Find x if \begin{bmatrix} x & 1 \end{bmatrix} \begin{bmatrix} 1 & 0 \\ -2 & -3 \end{bmatrix} \begin{bmatrix} x \\ 3 \end{bmatrix} = 0

Steps to Solve

1. Multiply the first two matrices

Multiply the 1x2 matrix $[x \quad 1]$ by the 2x2 matrix $\begin{bmatrix}1 & 0 \ -2 & -3\end{bmatrix}$.

$[x \quad 1]\begin{bmatrix} 1 & 0 \ -2 & -3 \end{bmatrix} = [x(1) + 1(-2) \quad x(0) + 1(-3)] = [x - 2 \quad -3]$

2. Multiply the resulting matrix by the last matrix

Multiply the 1x2 matrix $[x-2 \quad -3]$ by the 2x1 matrix $\begin{bmatrix} x \ 3 \end{bmatrix}$.

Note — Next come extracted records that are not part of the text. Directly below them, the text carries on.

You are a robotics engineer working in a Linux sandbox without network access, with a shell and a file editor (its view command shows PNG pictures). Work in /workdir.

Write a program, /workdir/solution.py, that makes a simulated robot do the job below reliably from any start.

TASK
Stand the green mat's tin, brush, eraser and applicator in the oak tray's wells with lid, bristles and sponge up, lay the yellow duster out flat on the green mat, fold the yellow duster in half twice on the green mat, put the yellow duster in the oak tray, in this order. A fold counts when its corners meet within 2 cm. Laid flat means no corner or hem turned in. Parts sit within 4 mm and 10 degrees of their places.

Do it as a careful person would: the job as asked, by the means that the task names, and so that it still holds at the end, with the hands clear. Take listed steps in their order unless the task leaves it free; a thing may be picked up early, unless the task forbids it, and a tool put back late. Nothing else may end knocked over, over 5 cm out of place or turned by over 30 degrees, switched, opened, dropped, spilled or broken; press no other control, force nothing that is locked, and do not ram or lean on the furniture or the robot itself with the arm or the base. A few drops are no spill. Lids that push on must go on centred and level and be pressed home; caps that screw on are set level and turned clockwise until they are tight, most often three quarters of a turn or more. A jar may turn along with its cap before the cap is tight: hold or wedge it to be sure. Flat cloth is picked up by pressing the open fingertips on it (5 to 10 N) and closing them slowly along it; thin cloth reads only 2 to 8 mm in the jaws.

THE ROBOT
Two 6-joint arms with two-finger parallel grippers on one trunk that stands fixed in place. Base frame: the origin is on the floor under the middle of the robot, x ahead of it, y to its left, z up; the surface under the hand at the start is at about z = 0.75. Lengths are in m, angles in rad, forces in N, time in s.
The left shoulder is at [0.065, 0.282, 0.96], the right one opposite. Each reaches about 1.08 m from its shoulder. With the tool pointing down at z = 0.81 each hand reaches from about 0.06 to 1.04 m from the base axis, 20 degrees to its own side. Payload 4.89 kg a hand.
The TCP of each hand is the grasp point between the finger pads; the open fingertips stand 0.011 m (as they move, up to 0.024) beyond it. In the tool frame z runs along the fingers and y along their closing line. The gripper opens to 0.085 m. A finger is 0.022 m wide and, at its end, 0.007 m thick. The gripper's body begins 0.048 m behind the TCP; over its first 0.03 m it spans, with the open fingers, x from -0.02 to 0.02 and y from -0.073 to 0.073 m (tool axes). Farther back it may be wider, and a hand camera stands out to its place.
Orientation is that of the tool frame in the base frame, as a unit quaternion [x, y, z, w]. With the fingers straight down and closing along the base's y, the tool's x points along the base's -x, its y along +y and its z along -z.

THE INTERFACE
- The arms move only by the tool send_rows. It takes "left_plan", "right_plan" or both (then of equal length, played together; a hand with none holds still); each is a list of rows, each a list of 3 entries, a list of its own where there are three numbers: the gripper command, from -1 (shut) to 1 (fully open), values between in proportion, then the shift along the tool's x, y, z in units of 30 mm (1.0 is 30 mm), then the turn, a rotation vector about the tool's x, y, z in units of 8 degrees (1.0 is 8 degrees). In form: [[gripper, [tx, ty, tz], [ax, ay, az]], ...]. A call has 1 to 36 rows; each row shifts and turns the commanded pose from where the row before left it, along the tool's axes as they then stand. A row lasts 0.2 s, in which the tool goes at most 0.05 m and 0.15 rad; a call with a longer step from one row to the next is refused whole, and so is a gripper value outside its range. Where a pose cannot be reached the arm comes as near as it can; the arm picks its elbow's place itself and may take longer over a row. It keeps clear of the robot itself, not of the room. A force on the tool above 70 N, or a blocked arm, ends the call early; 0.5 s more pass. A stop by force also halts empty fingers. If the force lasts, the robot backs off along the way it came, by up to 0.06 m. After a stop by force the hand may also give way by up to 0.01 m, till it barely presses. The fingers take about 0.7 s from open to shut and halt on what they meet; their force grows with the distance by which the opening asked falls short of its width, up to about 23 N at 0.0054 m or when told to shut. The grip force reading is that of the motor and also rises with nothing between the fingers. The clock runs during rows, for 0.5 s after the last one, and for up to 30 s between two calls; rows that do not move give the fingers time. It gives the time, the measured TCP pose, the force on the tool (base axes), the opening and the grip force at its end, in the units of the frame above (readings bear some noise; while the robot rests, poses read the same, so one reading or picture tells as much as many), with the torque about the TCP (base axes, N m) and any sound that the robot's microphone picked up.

$[x-2 \quad -3]\begin{bmatrix} x \ 3 \end{bmatrix} = (x-2)(x) + (-3)(3) = x^2 - 2x - 9$

3. Set the result equal to zero and solve for x

Since the entire expression is equal to zero we have:

$x^2 - 2x - 9 = 0$

Using the quadratic formula, $x = \frac{-b \pm \sqrt{b^2 - 4ac}}{2a}$, where $a = 1$, $b = -2$, and $c = -9$.

$x = \frac{-(-2) \pm \sqrt{(-2)^2 - 4(1)(-9)}}{2(1)} = \frac{2 \pm \sqrt{4 + 36}}{2} = \frac{2 \pm \sqrt{40}}{2} = \frac{2 \pm 2\sqrt{10}}{2} = 1 \pm \sqrt{10}$

Therefore, $x = 1 + \sqrt{10}$ or $x = 1 - \sqrt{10}$.